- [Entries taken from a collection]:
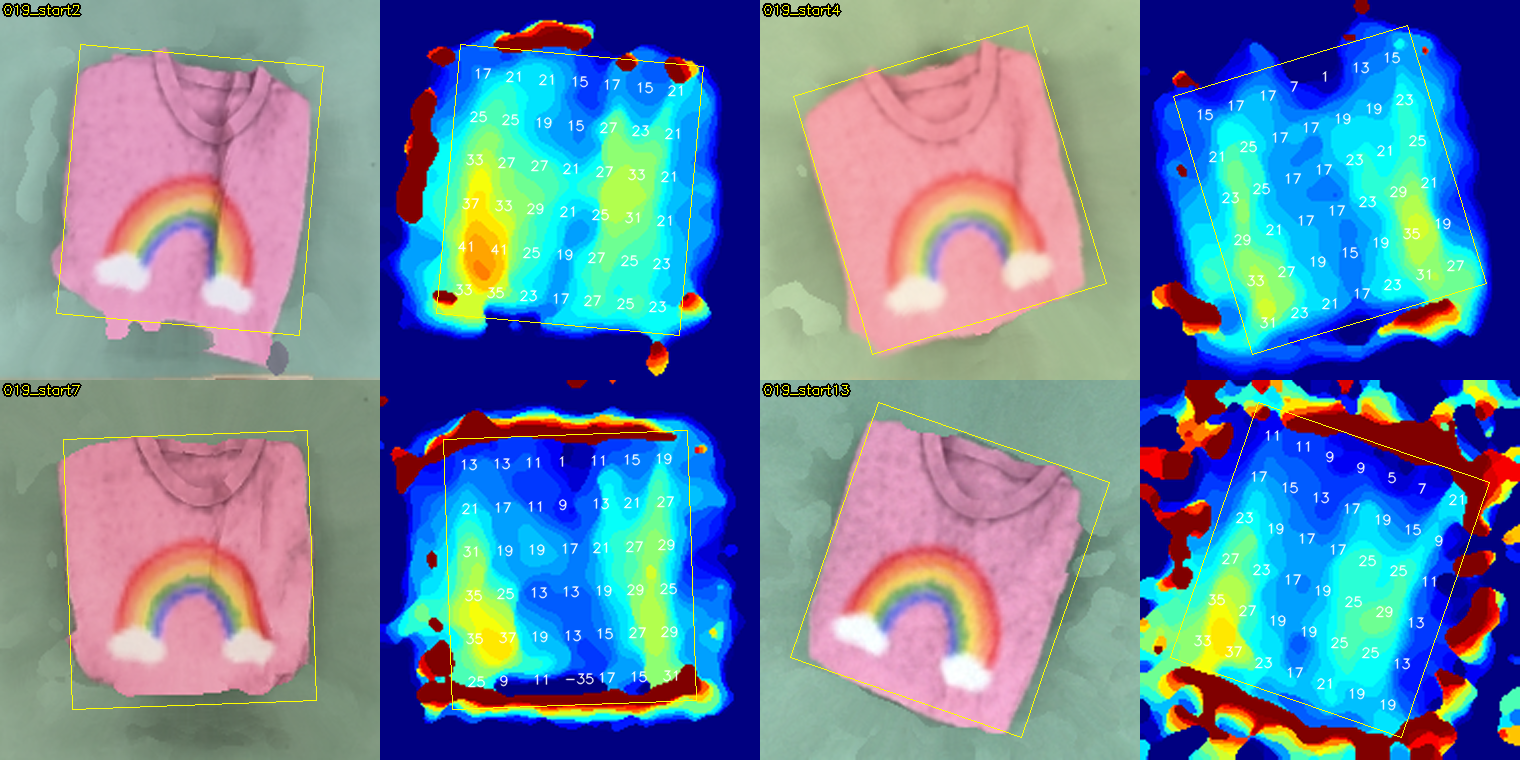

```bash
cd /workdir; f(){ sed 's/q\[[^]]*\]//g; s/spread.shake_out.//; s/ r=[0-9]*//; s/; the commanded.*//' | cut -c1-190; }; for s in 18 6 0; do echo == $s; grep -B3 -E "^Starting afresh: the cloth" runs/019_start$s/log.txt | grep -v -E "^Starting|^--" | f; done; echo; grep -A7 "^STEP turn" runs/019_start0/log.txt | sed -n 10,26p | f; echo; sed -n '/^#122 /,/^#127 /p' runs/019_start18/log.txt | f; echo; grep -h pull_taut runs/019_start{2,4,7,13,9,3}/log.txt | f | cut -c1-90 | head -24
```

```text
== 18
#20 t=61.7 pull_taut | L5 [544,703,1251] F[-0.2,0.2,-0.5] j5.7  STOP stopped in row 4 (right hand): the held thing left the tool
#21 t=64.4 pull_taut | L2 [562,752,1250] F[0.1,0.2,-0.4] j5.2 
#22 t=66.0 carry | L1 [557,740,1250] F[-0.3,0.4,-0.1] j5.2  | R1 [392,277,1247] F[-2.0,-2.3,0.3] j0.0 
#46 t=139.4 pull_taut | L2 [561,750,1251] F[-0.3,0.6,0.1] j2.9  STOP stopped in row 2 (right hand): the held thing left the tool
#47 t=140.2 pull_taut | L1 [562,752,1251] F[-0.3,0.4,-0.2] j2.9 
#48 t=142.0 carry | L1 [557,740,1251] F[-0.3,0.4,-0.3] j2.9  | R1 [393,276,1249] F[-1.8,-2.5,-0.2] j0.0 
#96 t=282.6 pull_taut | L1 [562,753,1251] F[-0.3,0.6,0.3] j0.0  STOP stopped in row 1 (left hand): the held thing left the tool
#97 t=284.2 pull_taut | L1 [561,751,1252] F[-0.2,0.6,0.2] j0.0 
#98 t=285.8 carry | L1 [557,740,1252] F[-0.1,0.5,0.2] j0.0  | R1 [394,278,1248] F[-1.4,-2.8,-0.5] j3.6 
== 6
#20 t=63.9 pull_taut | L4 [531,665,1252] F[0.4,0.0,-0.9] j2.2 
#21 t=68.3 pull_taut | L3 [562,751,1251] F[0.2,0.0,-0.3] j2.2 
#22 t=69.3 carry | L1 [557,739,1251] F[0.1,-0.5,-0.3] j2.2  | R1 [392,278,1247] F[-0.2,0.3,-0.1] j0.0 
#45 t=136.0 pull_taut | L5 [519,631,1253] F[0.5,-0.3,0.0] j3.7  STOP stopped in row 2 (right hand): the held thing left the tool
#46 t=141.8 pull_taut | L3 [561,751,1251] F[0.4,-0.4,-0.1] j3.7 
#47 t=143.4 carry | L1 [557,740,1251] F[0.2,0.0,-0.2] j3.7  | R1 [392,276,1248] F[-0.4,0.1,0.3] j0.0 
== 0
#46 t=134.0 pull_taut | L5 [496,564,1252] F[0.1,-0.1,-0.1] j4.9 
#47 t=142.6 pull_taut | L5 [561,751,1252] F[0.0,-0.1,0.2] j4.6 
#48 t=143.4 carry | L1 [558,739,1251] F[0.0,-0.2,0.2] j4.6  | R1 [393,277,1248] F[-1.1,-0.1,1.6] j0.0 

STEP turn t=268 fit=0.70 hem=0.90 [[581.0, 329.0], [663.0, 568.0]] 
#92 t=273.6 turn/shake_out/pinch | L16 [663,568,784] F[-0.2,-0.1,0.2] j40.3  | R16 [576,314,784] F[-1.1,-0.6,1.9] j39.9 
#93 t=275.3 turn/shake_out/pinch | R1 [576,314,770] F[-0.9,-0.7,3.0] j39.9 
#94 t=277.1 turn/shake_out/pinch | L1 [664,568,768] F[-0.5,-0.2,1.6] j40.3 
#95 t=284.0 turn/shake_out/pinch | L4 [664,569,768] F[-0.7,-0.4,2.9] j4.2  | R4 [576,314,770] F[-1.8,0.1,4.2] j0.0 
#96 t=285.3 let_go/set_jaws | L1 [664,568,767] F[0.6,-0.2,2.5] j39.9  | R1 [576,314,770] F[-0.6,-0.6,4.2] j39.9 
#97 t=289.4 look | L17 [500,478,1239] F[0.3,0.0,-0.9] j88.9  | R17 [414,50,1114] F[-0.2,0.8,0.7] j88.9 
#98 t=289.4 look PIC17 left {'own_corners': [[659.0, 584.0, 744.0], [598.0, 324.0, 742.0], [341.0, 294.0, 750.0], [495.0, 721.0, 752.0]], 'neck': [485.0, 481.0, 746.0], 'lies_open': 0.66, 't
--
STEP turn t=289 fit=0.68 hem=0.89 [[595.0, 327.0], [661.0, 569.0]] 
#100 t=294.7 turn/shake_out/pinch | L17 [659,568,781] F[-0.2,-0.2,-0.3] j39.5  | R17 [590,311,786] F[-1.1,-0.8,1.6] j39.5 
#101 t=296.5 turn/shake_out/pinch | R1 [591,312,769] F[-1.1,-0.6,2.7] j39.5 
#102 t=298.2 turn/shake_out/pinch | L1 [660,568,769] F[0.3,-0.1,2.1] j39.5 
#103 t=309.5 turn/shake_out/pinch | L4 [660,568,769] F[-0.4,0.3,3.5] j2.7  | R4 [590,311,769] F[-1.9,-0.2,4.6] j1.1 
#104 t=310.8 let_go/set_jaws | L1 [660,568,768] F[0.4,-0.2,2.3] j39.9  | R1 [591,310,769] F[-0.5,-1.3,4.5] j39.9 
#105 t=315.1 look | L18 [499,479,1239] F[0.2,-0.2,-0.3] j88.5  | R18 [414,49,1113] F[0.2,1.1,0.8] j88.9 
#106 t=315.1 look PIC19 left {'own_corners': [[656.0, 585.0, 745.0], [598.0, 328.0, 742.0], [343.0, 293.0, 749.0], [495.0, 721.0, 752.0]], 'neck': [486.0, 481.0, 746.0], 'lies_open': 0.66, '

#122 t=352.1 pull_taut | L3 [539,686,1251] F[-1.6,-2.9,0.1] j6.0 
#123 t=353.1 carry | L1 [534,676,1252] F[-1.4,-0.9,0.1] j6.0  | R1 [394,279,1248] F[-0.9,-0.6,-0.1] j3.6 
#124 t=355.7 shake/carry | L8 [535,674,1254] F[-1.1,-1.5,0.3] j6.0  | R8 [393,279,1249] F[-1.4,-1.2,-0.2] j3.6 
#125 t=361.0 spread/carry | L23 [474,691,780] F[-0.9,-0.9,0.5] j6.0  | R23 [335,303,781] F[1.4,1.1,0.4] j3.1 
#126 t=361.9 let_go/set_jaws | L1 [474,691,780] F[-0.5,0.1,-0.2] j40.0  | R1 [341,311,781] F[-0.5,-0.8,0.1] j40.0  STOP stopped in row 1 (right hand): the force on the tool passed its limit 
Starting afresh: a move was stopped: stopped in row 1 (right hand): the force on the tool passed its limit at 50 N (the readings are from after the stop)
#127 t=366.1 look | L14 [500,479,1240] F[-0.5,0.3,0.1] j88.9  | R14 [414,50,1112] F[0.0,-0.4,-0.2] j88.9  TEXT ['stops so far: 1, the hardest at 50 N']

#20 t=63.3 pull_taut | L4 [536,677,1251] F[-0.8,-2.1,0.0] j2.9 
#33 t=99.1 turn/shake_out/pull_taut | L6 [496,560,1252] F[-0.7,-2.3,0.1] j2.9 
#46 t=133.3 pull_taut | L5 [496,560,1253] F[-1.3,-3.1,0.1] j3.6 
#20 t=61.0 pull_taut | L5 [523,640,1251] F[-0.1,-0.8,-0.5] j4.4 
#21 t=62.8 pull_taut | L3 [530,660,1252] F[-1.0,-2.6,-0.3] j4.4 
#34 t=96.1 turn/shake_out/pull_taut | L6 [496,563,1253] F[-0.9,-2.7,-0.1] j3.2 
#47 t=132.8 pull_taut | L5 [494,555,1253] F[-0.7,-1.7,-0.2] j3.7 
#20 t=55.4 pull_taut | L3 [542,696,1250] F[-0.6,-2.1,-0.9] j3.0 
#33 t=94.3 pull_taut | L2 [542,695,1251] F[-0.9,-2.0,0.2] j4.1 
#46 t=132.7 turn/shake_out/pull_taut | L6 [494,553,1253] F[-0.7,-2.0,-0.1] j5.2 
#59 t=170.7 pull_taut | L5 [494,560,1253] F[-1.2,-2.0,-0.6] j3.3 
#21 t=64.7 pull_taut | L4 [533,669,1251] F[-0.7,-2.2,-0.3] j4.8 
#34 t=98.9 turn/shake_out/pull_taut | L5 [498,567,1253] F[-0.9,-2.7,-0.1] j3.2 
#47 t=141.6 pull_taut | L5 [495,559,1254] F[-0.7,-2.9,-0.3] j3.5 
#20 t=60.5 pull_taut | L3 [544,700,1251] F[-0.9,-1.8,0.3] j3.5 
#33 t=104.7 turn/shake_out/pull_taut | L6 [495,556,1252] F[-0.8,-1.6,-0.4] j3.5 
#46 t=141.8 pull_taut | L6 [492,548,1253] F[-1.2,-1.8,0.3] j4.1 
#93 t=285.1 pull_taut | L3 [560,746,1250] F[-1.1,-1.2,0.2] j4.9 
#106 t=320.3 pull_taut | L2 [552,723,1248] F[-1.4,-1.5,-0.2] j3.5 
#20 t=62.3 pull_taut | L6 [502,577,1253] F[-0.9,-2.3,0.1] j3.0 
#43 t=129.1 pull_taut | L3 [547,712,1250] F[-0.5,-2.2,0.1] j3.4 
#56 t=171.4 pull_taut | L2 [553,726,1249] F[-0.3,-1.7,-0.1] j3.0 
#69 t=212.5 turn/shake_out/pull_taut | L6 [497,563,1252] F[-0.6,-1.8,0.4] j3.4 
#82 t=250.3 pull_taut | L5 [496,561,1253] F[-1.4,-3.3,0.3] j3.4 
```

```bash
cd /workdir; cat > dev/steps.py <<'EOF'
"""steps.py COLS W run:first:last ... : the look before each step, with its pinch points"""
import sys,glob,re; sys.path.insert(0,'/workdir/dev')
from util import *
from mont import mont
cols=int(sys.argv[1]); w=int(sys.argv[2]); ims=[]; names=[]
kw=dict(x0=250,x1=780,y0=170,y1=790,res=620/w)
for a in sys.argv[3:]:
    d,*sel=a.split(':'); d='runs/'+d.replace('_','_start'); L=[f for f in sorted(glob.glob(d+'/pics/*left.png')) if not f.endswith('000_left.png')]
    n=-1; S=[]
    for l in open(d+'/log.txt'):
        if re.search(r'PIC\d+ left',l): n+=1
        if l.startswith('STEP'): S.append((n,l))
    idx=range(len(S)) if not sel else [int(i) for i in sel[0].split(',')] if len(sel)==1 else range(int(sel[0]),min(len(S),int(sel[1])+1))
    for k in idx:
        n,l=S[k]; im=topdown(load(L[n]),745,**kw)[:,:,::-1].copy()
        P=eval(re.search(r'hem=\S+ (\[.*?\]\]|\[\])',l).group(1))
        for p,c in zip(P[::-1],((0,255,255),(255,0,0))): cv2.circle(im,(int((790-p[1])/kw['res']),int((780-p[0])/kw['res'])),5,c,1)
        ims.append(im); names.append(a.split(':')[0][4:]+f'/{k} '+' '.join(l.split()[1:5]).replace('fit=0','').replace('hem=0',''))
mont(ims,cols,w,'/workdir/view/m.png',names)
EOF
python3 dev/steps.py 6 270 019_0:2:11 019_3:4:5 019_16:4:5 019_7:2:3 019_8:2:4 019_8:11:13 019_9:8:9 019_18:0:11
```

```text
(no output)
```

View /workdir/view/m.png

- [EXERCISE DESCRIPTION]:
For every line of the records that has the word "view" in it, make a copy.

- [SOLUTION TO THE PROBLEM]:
mont(ims,cols,w,'/workdir/view/m.png',names)
View /workdir/view/m.png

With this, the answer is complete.